As of .NET 3.0, LINQ (and the often related Lambda Expressions) have been available for our use and abuse. LINQ stands for Language INtegrated Query, and is a method of modelling OO data in a more or less relational sense that is not unlike databases. And just like databases, it comes with a cost.
To offset this cost, LINQ uses Deferred Execution. Deferred Execution means that the code is not executed until it is needed. This means that the LINQ code that you write is not actually executed until you NEED to execute it – typically during an enumeration of the results.
An example. Let’s create an array of 1,000,000 integers, all of random values between 1 and 10000, and sort them in an ascending fashion using LINQ:
static void Main(string[] args)
{
// Anytime that you know the size of your list, specify
// it in the constructor. This enables much more efficient
// processor and memory usage
var myIntegers = new List<int>(1000000);
// Initialize RNG
var random = new Random();
// Populate the list with random numbers
for (int i = 0; i < 1000000; i++)
{
myIntegers.Add(random.Next(1, 10000));
}
var stopwatch = new Stopwatch();
stopwatch.Start();
// LINQ time, let's sort them
var result = myIntegers.OrderBy(i => i);
stopwatch.Stop();
Console.WriteLine("LINQ OrderBy Time: " + stopwatch.ElapsedMilliseconds + " ms");
Console.ReadKey();
}
And the output:
Note how little time it took to Order the results – only 0 ms! Seems a bit fishy that we sorted 1,000,000 integers in less than 1 millisecond, doesn’t it? This is because our application didn’t actually sort them at all. Via the power of Deferred Execution, your .NET application is intelligent enough to know not to actually execute any LINQ queries until you NEED to. Note that since we never did anything with the result, the sort never actually happened.

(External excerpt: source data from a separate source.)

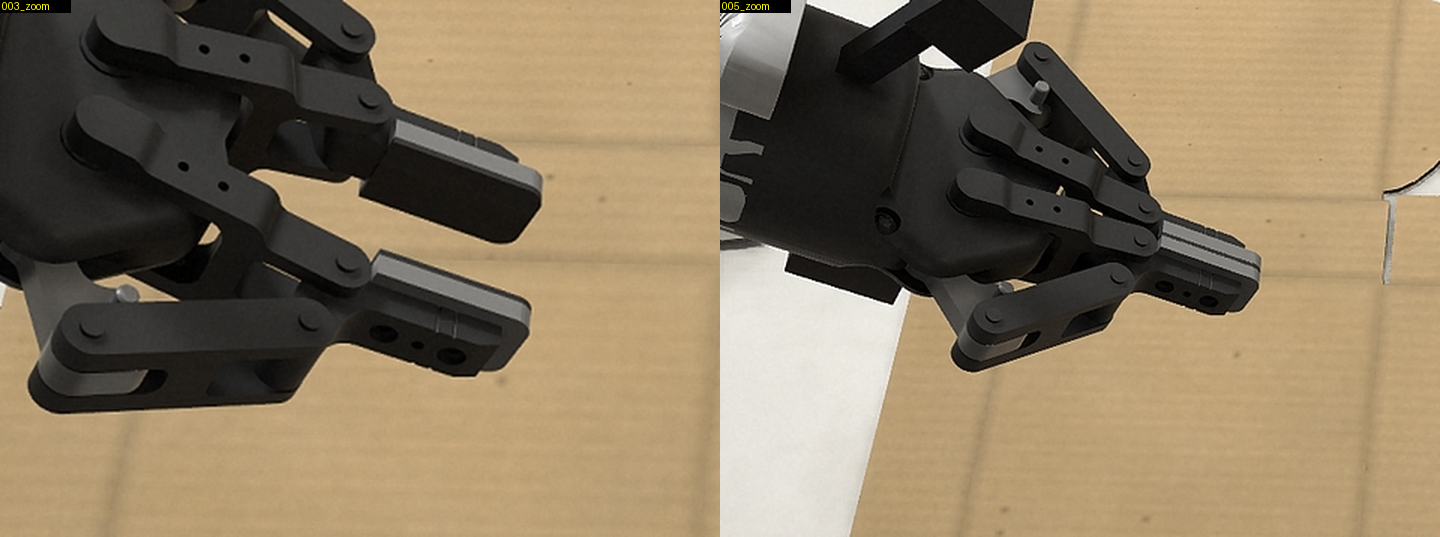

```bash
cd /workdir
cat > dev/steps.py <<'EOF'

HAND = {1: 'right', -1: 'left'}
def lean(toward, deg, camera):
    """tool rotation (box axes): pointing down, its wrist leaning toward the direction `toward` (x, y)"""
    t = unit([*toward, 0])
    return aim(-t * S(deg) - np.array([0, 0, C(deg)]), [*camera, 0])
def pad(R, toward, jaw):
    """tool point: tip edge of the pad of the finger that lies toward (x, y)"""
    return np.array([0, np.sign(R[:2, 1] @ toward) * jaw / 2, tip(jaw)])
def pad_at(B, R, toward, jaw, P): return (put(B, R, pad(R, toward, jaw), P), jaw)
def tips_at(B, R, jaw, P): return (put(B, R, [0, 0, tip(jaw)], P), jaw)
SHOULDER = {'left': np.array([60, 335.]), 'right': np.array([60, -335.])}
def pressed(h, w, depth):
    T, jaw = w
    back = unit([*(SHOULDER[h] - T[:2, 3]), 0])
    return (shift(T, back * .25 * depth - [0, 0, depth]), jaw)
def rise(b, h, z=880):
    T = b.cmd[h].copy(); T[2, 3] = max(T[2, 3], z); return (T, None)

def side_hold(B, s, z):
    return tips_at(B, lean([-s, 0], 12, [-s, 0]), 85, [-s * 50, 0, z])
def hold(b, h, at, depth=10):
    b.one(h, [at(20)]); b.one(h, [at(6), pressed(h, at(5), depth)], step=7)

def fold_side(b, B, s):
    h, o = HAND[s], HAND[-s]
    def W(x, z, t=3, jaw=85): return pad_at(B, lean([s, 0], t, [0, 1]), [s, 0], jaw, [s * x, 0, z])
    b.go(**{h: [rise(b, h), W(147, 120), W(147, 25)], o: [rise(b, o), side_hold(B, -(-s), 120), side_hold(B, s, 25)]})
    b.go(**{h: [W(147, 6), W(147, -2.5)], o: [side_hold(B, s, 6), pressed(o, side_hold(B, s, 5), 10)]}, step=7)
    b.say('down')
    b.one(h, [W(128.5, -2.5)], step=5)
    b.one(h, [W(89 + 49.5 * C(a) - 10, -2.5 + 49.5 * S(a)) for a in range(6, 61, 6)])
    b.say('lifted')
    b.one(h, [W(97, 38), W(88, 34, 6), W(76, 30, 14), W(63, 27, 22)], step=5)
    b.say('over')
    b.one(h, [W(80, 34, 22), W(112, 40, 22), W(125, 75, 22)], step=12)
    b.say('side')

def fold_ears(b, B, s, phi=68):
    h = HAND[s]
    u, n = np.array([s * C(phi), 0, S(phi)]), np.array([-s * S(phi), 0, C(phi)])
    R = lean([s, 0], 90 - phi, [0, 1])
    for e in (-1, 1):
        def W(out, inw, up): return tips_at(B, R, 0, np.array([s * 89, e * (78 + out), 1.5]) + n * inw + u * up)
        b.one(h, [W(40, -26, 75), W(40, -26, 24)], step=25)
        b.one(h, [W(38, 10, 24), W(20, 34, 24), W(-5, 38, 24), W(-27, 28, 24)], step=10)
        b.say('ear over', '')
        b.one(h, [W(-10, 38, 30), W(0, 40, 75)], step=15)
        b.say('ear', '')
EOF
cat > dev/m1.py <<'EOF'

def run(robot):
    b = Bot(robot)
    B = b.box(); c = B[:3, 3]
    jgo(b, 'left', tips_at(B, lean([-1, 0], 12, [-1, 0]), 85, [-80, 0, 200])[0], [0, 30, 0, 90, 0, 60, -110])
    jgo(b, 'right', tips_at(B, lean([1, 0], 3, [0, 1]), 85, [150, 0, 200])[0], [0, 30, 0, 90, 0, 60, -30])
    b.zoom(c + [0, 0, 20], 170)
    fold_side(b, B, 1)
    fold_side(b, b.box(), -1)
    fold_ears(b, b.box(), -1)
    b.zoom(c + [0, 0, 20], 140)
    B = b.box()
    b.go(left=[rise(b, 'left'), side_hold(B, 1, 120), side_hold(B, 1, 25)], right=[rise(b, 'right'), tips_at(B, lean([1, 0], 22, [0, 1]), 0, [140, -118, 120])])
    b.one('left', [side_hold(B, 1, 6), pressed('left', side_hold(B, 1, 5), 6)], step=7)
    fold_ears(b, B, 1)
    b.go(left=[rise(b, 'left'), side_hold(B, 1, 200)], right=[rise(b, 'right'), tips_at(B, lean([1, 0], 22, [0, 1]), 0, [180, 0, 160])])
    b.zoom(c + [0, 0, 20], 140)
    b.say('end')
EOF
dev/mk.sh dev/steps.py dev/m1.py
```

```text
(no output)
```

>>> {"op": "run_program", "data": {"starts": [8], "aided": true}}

What did happen, however, was the creation of a .NET object called an Expression Tree. An Expression Tree is used for “meta programming” – basically writing code that writes code. LINQ automatically generates an Expression Tree for your query – which it can build upon as you tag on additional queries – that isn’t executed until it needs to be executed. This allows you to do all of the neat things that LINQ supports like joins, selecting based on a particular class property or value, and so on. The generation of this Expression Tree is actually all that has happened so far in our application, and it took approximately 0 ms – cheap!
Recall now that LINQ can be performed on 2 types of objects: IEnumerable<T> and IQueryable<T>. Since IEnumerable<T> exposes only one method, GetEnumerator, it is safe to say that LINQ queries against IEnumerable<T> objects are only actually executed whenever enumeration actually occurs. To prove this, let’s alter the code slightly by adding a ToList() call to our OrderBy() call – ToList() forces an enumeration of the collection to gather results, so our OrderBy will actually do the work of ordering things:
static void Main(string[] args)
{
// Anytime that you know the size of your list, specify
// it in the constructor. This enables much more efficient
// processor and memory usage
var myIntegers = new List<int>(1000000);
// Initialize RNG
var random = new Random();
// Populate the list with random numbers
for (int i = 0; i < 1000000; i++)
{
myIntegers.Add(random.Next(1, 10000));
}
var stopwatch = new Stopwatch();
stopwatch.Start();
// LINQ time, let's sort them
// This time we force the enumeration with ToList()
var result = myIntegers.OrderBy(i => i).ToList();
stopwatch.Stop();
Console.WriteLine("LINQ OrderBy Time: " + stopwatch.ElapsedMilliseconds + " ms");
Console.ReadKey();
}
And the result:
A whopping 356 ms – seems a little more realistic for performing a sort than 0 ms!
Why is LINQ done this way? Why not execute each query immediately as the LINQ method is called? The answer is efficiency. I’d love to get further into the nitty gritty details of why, but Charlie Calvert explains it better than I probably would. I will, however, cover Expression Trees in a future post – they’re a ton of fun.